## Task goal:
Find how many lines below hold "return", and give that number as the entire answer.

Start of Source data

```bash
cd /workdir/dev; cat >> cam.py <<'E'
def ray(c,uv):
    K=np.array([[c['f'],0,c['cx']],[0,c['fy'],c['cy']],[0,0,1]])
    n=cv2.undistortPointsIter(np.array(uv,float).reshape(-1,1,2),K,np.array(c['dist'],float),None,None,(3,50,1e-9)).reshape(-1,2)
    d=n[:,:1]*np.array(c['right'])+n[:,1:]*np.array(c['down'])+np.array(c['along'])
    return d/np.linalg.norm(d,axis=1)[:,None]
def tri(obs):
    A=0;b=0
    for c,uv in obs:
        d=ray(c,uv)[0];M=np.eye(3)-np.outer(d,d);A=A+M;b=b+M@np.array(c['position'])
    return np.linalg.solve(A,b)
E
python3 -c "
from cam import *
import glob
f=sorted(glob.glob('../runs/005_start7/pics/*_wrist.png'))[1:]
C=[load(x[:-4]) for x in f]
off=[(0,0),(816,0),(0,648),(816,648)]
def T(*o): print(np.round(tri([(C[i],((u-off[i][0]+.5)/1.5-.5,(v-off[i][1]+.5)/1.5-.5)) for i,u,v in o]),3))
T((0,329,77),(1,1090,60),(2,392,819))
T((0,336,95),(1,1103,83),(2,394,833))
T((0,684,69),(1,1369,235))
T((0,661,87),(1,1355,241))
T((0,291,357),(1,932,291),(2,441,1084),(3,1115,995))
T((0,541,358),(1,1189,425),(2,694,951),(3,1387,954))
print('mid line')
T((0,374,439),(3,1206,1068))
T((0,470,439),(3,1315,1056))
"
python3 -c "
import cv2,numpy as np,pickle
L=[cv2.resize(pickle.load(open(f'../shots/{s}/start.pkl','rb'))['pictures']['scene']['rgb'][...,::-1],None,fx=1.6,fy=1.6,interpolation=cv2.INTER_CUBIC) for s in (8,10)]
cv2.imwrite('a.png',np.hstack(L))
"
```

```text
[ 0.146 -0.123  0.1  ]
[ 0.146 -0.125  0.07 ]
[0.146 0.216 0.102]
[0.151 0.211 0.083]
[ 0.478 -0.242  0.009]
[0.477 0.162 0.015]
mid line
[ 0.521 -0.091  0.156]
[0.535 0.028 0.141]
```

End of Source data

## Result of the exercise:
2